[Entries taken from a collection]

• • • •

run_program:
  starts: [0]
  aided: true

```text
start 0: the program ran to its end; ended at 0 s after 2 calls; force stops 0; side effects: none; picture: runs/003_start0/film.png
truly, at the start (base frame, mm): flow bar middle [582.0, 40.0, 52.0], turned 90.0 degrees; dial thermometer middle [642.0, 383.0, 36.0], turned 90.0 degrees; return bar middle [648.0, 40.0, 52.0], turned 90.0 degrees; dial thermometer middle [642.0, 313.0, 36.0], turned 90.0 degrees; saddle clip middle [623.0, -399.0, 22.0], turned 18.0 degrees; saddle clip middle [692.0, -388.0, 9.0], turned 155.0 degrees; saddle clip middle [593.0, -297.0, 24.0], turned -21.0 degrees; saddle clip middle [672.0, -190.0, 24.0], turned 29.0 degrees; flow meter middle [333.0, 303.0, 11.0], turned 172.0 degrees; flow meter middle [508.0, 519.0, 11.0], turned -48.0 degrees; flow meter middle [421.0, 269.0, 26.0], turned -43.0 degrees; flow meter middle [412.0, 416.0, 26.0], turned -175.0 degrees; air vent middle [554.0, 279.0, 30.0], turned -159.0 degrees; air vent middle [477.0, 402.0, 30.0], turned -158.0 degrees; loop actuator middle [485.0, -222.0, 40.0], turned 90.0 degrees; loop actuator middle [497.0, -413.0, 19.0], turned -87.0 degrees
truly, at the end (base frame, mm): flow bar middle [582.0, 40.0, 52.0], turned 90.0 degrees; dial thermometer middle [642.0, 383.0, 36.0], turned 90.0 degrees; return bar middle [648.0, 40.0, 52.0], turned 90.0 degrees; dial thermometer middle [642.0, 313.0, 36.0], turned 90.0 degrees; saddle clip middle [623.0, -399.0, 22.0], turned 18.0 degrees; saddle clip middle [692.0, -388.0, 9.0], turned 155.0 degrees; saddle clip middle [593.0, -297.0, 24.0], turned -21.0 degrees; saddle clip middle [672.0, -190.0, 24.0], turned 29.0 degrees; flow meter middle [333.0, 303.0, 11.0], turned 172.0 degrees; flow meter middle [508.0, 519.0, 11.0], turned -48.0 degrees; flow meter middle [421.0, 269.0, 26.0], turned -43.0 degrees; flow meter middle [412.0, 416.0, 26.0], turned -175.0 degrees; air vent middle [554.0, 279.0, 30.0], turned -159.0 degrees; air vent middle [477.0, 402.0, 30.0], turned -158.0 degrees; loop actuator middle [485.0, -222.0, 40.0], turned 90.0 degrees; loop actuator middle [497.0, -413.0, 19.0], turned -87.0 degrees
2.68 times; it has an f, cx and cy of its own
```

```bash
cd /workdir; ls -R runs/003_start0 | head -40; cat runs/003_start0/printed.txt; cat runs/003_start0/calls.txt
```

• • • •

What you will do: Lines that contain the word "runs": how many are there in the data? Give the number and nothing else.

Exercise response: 2